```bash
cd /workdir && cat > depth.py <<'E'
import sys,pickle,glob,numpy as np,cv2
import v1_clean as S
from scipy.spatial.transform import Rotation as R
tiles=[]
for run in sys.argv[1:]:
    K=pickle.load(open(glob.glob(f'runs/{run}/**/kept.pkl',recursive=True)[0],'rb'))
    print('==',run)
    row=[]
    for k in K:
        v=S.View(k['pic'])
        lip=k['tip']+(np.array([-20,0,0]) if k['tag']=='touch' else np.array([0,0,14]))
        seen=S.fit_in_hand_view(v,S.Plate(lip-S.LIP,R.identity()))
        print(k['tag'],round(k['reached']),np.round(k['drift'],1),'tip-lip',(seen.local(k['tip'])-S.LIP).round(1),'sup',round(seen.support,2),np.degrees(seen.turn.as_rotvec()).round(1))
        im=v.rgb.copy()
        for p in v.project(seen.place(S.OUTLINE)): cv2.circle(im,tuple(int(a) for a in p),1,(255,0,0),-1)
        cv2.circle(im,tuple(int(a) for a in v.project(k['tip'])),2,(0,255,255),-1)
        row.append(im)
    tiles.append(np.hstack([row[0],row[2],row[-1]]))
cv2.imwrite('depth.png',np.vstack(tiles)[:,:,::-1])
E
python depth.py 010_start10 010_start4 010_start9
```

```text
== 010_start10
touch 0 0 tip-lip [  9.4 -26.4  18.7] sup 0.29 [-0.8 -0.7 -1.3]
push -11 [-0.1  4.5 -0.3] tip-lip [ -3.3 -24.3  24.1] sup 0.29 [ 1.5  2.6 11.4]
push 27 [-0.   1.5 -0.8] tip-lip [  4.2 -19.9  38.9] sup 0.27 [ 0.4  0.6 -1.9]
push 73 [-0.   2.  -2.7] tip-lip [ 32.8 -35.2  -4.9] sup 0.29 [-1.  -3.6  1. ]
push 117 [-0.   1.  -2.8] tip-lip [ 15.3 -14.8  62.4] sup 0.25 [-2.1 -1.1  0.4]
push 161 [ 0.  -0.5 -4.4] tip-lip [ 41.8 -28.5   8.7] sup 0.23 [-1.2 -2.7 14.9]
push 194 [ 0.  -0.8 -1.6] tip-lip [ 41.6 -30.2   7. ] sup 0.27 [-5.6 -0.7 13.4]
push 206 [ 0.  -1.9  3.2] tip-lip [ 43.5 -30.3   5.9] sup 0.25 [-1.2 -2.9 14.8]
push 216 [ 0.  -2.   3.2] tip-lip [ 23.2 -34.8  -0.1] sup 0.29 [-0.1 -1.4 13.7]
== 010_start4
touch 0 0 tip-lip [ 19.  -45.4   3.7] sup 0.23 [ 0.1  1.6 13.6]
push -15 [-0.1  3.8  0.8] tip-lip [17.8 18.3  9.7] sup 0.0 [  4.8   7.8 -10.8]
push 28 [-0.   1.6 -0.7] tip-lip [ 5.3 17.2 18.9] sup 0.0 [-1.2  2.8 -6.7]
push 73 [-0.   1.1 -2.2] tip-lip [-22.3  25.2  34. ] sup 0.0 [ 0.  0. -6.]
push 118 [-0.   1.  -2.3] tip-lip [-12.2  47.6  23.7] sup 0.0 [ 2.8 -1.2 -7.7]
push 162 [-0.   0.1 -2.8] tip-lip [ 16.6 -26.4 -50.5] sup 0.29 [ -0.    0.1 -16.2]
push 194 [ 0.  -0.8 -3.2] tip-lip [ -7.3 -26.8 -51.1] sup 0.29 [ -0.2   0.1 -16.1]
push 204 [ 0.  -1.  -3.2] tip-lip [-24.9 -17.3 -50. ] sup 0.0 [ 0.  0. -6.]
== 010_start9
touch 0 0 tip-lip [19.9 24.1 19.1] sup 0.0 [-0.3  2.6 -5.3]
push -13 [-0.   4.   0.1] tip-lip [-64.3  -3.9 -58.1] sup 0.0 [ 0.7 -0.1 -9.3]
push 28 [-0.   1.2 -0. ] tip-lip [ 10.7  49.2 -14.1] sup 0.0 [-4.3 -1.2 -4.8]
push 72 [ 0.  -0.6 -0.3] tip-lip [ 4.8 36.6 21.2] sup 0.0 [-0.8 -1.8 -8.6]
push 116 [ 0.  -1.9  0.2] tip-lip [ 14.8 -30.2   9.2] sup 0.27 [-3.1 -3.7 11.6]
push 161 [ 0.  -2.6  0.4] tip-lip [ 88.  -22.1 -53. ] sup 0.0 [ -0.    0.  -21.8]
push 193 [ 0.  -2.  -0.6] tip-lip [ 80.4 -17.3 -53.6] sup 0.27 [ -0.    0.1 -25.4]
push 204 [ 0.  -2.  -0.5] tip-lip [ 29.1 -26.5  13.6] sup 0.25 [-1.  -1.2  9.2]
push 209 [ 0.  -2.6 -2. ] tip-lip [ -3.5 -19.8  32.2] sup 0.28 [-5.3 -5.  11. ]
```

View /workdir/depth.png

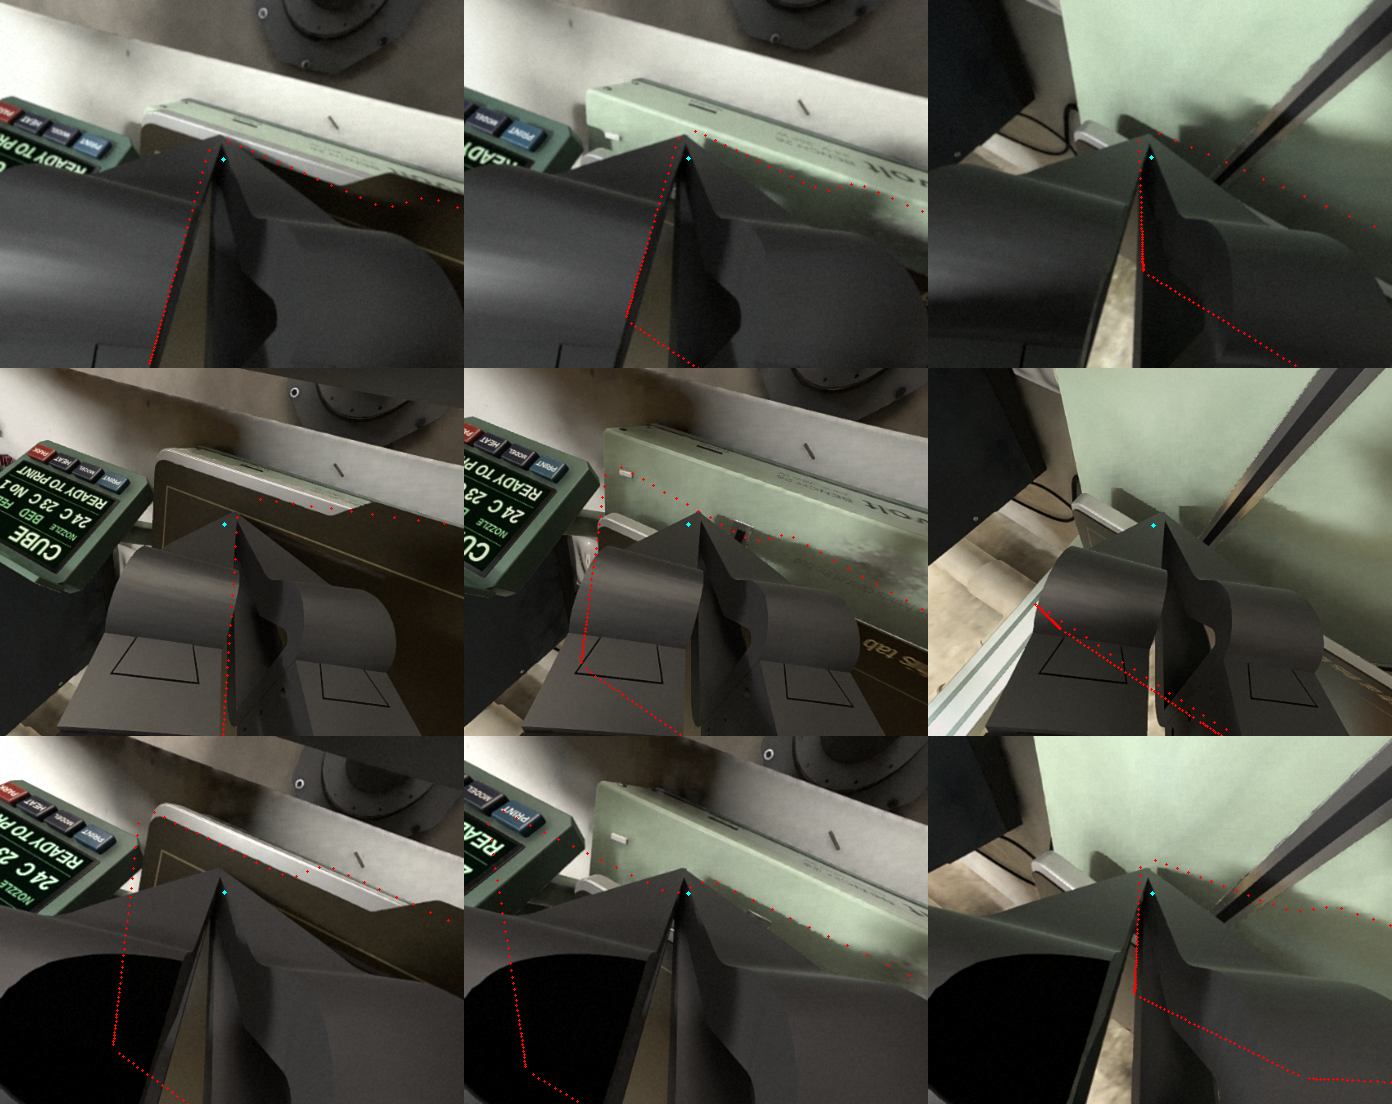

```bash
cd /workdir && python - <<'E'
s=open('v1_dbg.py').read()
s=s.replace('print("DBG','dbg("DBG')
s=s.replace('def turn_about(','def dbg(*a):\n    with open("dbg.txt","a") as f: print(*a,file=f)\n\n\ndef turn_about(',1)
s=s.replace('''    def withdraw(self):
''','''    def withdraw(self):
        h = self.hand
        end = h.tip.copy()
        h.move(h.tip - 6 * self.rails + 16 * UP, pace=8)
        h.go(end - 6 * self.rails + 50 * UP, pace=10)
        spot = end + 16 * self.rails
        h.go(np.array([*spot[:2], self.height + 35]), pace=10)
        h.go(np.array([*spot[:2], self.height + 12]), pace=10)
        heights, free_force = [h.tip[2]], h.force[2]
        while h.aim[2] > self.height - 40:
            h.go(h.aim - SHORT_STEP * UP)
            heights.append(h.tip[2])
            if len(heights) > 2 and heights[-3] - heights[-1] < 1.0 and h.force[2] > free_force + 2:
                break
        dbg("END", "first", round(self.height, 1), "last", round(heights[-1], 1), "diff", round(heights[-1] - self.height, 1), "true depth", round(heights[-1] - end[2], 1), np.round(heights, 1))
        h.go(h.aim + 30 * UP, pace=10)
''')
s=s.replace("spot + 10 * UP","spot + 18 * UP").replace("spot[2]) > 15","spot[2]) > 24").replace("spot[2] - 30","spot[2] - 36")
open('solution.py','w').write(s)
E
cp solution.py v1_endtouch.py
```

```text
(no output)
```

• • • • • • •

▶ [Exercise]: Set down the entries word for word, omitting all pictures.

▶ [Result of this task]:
```bash
cd /workdir && cat > depth.py <<'E'
import sys,pickle,glob,numpy as np,cv2
import v1_clean as S
from scipy.spatial.transform import Rotation as R
tiles=[]
for run in sys.argv[1:]:
    K=pickle.load(open(glob.glob(f'runs/{run}/**/kept.pkl',recursive=True)[0],'rb'))
    print('==',run)
    row=[]
    for k in K:
        v=S.View(k['pic'])
        lip=k['tip']+(np.array([-20,0,0]) if k['tag']=='touch' else np.array([0,0,14]))
        seen=S.fit_in_hand_view(v,S.Plate(lip-S.LIP,R.identity()))
        print(k['tag'],round(k['reached']),np.round(k['drift'],1),'tip-lip',(seen.local(k['tip'])-S.LIP).round(1),'sup',round(seen.support,2),np.degrees(seen.turn.as_rotvec()).round(1))
        im=v.rgb.copy()
        for p in v.project(seen.place(S.OUTLINE)): cv2.circle(im,tuple(int(a) for a in p),1,(255,0,0),-1)
        cv2.circle(im,tuple(int(a) for a in v.project(k['tip'])),2,(0,255,255),-1)
        row.append(im)
    tiles.append(np.hstack([row[0],row[2],row[-1]]))
cv2.imwrite('depth.png',np.vstack(tiles)[:,:,::-1])
E
python depth.py 010_start10 010_start4 010_start9
```

```text
== 010_start10
touch 0 0 tip-lip [  9.4 -26.4  18.7] sup 0.29 [-0.8 -0.7 -1.3]
push -11 [-0.1  4.5 -0.3] tip-lip [ -3.3 -24.3  24.1] sup 0.29 [ 1.5  2.6 11.4]
push 27 [-0.   1.5 -0.8] tip-lip [  4.2 -19.9  38.9] sup 0.27 [ 0.4  0.6 -1.9]
push 73 [-0.   2.  -2.7] tip-lip [ 32.8 -35.2  -4.9] sup 0.29 [-1.  -3.6  1. ]
push 117 [-0.   1.  -2.8] tip-lip [ 15.3 -14.8  62.4] sup 0.25 [-2.1 -1.1  0.4]
push 161 [ 0.  -0.5 -4.4] tip-lip [ 41.8 -28.5   8.7] sup 0.23 [-1.2 -2.7 14.9]
push 194 [ 0.  -0.8 -1.6] tip-lip [ 41.6 -30.2   7. ] sup 0.27 [-5.6 -0.7 13.4]
push 206 [ 0.  -1.9  3.2] tip-lip [ 43.5 -30.3   5.9] sup 0.25 [-1.2 -2.9 14.8]
push 216 [ 0.  -2.   3.2] tip-lip [ 23.2 -34.8  -0.1] sup 0.29 [-0.1 -1.4 13.7]
== 010_start4
touch 0 0 tip-lip [ 19.  -45.4   3.7] sup 0.23 [ 0.1  1.6 13.6]
push -15 [-0.1  3.8  0.8] tip-lip [17.8 18.3  9.7] sup 0.0 [  4.8   7.8 -10.8]
push 28 [-0.   1.6 -0.7] tip-lip [ 5.3 17.2 18.9] sup 0.0 [-1.2  2.8 -6.7]
push 73 [-0.   1.1 -2.2] tip-lip [-22.3  25.2  34. ] sup 0.0 [ 0.  0. -6.]
push 118 [-0.   1.  -2.3] tip-lip [-12.2  47.6  23.7] sup 0.0 [ 2.8 -1.2 -7.7]
push 162 [-0.   0.1 -2.8] tip-lip [ 16.6 -26.4 -50.5] sup 0.29 [ -0.    0.1 -16.2]
push 194 [ 0.  -0.8 -3.2] tip-lip [ -7.3 -26.8 -51.1] sup 0.29 [ -0.2   0.1 -16.1]
push 204 [ 0.  -1.  -3.2] tip-lip [-24.9 -17.3 -50. ] sup 0.0 [ 0.  0. -6.]
== 010_start9
touch 0 0 tip-lip [19.9 24.1 19.1] sup 0.0 [-0.3  2.6 -5.3]
push -13 [-0.   4.   0.1] tip-lip [-64.3  -3.9 -58.1] sup 0.0 [ 0.7 -0.1 -9.3]
push 28 [-0.   1.2 -0. ] tip-lip [ 10.7  49.2 -14.1] sup 0.0 [-4.3 -1.2 -4.8]
push 72 [ 0.  -0.6 -0.3] tip-lip [ 4.8 36.6 21.2] sup 0.0 [-0.8 -1.8 -8.6]
push 116 [ 0.  -1.9  0.2] tip-lip [ 14.8 -30.2   9.2] sup 0.27 [-3.1 -3.7 11.6]
push 161 [ 0.  -2.6  0.4] tip-lip [ 88.  -22.1 -53. ] sup 0.0 [ -0.    0.  -21.8]
push 193 [ 0.  -2.  -0.6] tip-lip [ 80.4 -17.3 -53.6] sup 0.27 [ -0.    0.1 -25.4]
push 204 [ 0.  -2.  -0.5] tip-lip [ 29.1 -26.5  13.6] sup 0.25 [-1.  -1.2  9.2]
push 209 [ 0.  -2.6 -2. ] tip-lip [ -3.5 -19.8  32.2] sup 0.28 [-5.3 -5.  11. ]
```

View /workdir/depth.png


```bash
cd /workdir && python - <<'E'
s=open('v1_dbg.py').read()
s=s.replace('print("DBG','dbg("DBG')
s=s.replace('def turn_about(','def dbg(*a):\n    with open("dbg.txt","a") as f: print(*a,file=f)\n\n\ndef turn_about(',1)
s=s.replace('''    def withdraw(self):
''','''    def withdraw(self):
        h = self.hand
        end = h.tip.copy()
        h.move(h.tip - 6 * self.rails + 16 * UP, pace=8)
        h.go(end - 6 * self.rails + 50 * UP, pace=10)
        spot = end + 16 * self.rails
        h.go(np.array([*spot[:2], self.height + 35]), pace=10)
        h.go(np.array([*spot[:2], self.height + 12]), pace=10)
        heights, free_force = [h.tip[2]], h.force[2]
        while h.aim[2] > self.height - 40:
            h.go(h.aim - SHORT_STEP * UP)
            heights.append(h.tip[2])
            if len(heights) > 2 and heights[-3] - heights[-1] < 1.0 and h.force[2] > free_force + 2:
                break
        dbg("END", "first", round(self.height, 1), "last", round(heights[-1], 1), "diff", round(heights[-1] - self.height, 1), "true depth", round(heights[-1] - end[2], 1), np.round(heights, 1))
        h.go(h.aim + 30 * UP, pace=10)
''')
s=s.replace("spot + 10 * UP","spot + 18 * UP").replace("spot[2]) > 15","spot[2]) > 24").replace("spot[2] - 30","spot[2] - 36")
open('solution.py','w').write(s)
E
cp solution.py v1_endtouch.py
```

```text
(no output)
```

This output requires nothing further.